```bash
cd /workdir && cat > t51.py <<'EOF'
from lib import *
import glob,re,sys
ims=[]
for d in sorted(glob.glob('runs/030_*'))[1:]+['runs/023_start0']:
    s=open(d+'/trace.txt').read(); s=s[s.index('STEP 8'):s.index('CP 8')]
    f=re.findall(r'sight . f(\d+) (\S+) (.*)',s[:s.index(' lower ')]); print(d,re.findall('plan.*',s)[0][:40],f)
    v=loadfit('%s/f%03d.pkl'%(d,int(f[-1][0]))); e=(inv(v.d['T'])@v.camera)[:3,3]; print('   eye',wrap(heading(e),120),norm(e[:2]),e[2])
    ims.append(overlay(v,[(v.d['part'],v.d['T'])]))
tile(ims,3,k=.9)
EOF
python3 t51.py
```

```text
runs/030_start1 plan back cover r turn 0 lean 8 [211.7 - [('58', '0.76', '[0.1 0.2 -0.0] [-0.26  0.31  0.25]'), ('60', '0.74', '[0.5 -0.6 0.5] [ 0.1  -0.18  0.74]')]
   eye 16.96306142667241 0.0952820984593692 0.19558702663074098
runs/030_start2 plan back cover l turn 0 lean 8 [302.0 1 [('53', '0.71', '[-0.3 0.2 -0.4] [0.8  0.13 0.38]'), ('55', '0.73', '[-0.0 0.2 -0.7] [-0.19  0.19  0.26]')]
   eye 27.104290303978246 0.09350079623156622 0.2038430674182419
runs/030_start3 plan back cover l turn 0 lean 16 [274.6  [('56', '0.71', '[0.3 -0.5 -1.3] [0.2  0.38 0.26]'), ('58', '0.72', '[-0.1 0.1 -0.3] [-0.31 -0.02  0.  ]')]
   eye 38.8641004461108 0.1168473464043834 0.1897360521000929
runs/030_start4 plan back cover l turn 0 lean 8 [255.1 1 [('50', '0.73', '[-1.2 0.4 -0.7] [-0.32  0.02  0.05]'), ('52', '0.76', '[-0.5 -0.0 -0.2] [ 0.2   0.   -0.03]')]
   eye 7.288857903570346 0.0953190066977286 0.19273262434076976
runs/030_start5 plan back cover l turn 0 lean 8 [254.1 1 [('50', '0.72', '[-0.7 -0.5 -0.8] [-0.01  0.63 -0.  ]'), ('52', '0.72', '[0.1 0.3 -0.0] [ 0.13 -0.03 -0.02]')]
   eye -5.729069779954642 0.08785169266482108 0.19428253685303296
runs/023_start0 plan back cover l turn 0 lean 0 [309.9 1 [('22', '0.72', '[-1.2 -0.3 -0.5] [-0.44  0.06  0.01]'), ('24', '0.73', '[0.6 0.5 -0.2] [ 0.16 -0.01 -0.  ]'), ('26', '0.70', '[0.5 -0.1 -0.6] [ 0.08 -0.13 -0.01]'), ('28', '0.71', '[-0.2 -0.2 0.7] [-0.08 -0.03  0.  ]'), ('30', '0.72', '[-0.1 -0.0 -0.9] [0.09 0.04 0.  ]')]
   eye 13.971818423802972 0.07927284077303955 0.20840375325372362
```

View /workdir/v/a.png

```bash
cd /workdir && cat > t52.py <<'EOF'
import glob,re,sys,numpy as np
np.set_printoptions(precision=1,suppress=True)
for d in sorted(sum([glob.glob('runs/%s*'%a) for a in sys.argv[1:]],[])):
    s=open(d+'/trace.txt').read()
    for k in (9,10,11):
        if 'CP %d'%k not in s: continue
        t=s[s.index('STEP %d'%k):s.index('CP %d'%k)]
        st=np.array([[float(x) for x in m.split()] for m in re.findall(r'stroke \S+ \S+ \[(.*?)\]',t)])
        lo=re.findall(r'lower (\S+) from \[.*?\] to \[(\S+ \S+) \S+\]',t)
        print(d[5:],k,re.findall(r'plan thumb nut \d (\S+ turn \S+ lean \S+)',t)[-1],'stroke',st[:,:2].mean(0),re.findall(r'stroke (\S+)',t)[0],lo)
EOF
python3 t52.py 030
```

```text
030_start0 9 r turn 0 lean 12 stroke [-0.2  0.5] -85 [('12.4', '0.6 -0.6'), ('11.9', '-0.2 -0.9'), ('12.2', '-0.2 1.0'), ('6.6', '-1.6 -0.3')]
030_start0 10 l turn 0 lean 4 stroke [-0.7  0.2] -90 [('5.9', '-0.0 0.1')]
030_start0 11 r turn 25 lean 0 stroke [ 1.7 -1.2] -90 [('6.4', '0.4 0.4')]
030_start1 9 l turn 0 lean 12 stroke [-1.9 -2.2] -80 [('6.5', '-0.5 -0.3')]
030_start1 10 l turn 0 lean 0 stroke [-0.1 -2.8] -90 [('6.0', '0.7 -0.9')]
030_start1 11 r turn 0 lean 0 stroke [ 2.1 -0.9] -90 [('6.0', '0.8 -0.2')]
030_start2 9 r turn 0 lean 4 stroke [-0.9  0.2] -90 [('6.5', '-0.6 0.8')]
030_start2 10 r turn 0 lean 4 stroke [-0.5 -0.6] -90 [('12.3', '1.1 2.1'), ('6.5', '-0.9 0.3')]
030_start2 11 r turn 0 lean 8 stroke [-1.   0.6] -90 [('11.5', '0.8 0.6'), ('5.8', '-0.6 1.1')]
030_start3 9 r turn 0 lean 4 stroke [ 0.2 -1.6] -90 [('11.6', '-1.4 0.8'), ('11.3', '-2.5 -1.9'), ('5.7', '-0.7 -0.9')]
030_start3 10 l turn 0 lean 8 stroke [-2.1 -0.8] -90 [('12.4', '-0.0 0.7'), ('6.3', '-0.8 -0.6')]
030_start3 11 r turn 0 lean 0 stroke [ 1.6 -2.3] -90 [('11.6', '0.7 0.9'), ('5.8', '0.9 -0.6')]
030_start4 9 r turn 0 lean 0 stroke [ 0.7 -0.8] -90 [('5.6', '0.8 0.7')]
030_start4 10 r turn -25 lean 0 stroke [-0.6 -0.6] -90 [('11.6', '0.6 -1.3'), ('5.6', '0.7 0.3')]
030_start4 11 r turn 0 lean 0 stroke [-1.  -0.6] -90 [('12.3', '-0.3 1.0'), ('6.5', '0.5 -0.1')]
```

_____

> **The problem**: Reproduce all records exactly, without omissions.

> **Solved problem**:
```bash
cd /workdir && cat > t51.py <<'EOF'
from lib import *
import glob,re,sys
ims=[]
for d in sorted(glob.glob('runs/030_*'))[1:]+['runs/023_start0']:
    s=open(d+'/trace.txt').read(); s=s[s.index('STEP 8'):s.index('CP 8')]
    f=re.findall(r'sight . f(\d+) (\S+) (.*)',s[:s.index(' lower ')]); print(d,re.findall('plan.*',s)[0][:40],f)
    v=loadfit('%s/f%03d.pkl'%(d,int(f[-1][0]))); e=(inv(v.d['T'])@v.camera)[:3,3]; print('   eye',wrap(heading(e),120),norm(e[:2]),e[2])
    ims.append(overlay(v,[(v.d['part'],v.d['T'])]))
tile(ims,3,k=.9)
EOF
python3 t51.py
```

```text
runs/030_start1 plan back cover r turn 0 lean 8 [211.7 - [('58', '0.76', '[0.1 0.2 -0.0] [-0.26  0.31  0.25]'), ('60', '0.74', '[0.5 -0.6 0.5] [ 0.1  -0.18  0.74]')]
   eye 16.96306142667241 0.0952820984593692 0.19558702663074098
runs/030_start2 plan back cover l turn 0 lean 8 [302.0 1 [('53', '0.71', '[-0.3 0.2 -0.4] [0.8  0.13 0.38]'), ('55', '0.73', '[-0.0 0.2 -0.7] [-0.19  0.19  0.26]')]
   eye 27.104290303978246 0.09350079623156622 0.2038430674182419
runs/030_start3 plan back cover l turn 0 lean 16 [274.6  [('56', '0.71', '[0.3 -0.5 -1.3] [0.2  0.38 0.26]'), ('58', '0.72', '[-0.1 0.1 -0.3] [-0.31 -0.02  0.  ]')]
   eye 38.8641004461108 0.1168473464043834 0.1897360521000929
runs/030_start4 plan back cover l turn 0 lean 8 [255.1 1 [('50', '0.73', '[-1.2 0.4 -0.7] [-0.32  0.02  0.05]'), ('52', '0.76', '[-0.5 -0.0 -0.2] [ 0.2   0.   -0.03]')]
   eye 7.288857903570346 0.0953190066977286 0.19273262434076976
runs/030_start5 plan back cover l turn 0 lean 8 [254.1 1 [('50', '0.72', '[-0.7 -0.5 -0.8] [-0.01  0.63 -0.  ]'), ('52', '0.72', '[0.1 0.3 -0.0] [ 0.13 -0.03 -0.02]')]
   eye -5.729069779954642 0.08785169266482108 0.19428253685303296
runs/023_start0 plan back cover l turn 0 lean 0 [309.9 1 [('22', '0.72', '[-1.2 -0.3 -0.5] [-0.44  0.06  0.01]'), ('24', '0.73', '[0.6 0.5 -0.2] [ 0.16 -0.01 -0.  ]'), ('26', '0.70', '[0.5 -0.1 -0.6] [ 0.08 -0.13 -0.01]'), ('28', '0.71', '[-0.2 -0.2 0.7] [-0.08 -0.03  0.  ]'), ('30', '0.72', '[-0.1 -0.0 -0.9] [0.09 0.04 0.  ]')]
   eye 13.971818423802972 0.07927284077303955 0.20840375325372362
```

View /workdir/v/a.png

```bash
cd /workdir && cat > t52.py <<'EOF'
import glob,re,sys,numpy as np
np.set_printoptions(precision=1,suppress=True)
for d in sorted(sum([glob.glob('runs/%s*'%a) for a in sys.argv[1:]],[])):
    s=open(d+'/trace.txt').read()
    for k in (9,10,11):
        if 'CP %d'%k not in s: continue
        t=s[s.index('STEP %d'%k):s.index('CP %d'%k)]
        st=np.array([[float(x) for x in m.split()] for m in re.findall(r'stroke \S+ \S+ \[(.*?)\]',t)])
        lo=re.findall(r'lower (\S+) from \[.*?\] to \[(\S+ \S+) \S+\]',t)
        print(d[5:],k,re.findall(r'plan thumb nut \d (\S+ turn \S+ lean \S+)',t)[-1],'stroke',st[:,:2].mean(0),re.findall(r'stroke (\S+)',t)[0],lo)
EOF
python3 t52.py 030
```

```text
030_start0 9 r turn 0 lean 12 stroke [-0.2  0.5] -85 [('12.4', '0.6 -0.6'), ('11.9', '-0.2 -0.9'), ('12.2', '-0.2 1.0'), ('6.6', '-1.6 -0.3')]
030_start0 10 l turn 0 lean 4 stroke [-0.7  0.2] -90 [('5.9', '-0.0 0.1')]
030_start0 11 r turn 25 lean 0 stroke [ 1.7 -1.2] -90 [('6.4', '0.4 0.4')]
030_start1 9 l turn 0 lean 12 stroke [-1.9 -2.2] -80 [('6.5', '-0.5 -0.3')]
030_start1 10 l turn 0 lean 0 stroke [-0.1 -2.8] -90 [('6.0', '0.7 -0.9')]
030_start1 11 r turn 0 lean 0 stroke [ 2.1 -0.9] -90 [('6.0', '0.8 -0.2')]
030_start2 9 r turn 0 lean 4 stroke [-0.9  0.2] -90 [('6.5', '-0.6 0.8')]
030_start2 10 r turn 0 lean 4 stroke [-0.5 -0.6] -90 [('12.3', '1.1 2.1'), ('6.5', '-0.9 0.3')]
030_start2 11 r turn 0 lean 8 stroke [-1.   0.6] -90 [('11.5', '0.8 0.6'), ('5.8', '-0.6 1.1')]
030_start3 9 r turn 0 lean 4 stroke [ 0.2 -1.6] -90 [('11.6', '-1.4 0.8'), ('11.3', '-2.5 -1.9'), ('5.7', '-0.7 -0.9')]
030_start3 10 l turn 0 lean 8 stroke [-2.1 -0.8] -90 [('12.4', '-0.0 0.7'), ('6.3', '-0.8 -0.6')]
030_start3 11 r turn 0 lean 0 stroke [ 1.6 -2.3] -90 [('11.6', '0.7 0.9'), ('5.8', '0.9 -0.6')]
030_start4 9 r turn 0 lean 0 stroke [ 0.7 -0.8] -90 [('5.6', '0.8 0.7')]
030_start4 10 r turn -25 lean 0 stroke [-0.6 -0.6] -90 [('11.6', '0.6 -1.3'), ('5.6', '0.7 0.3')]
030_start4 11 r turn 0 lean 0 stroke [-1.  -0.6] -90 [('12.3', '-0.3 1.0'), ('6.5', '0.5 -0.1')]
```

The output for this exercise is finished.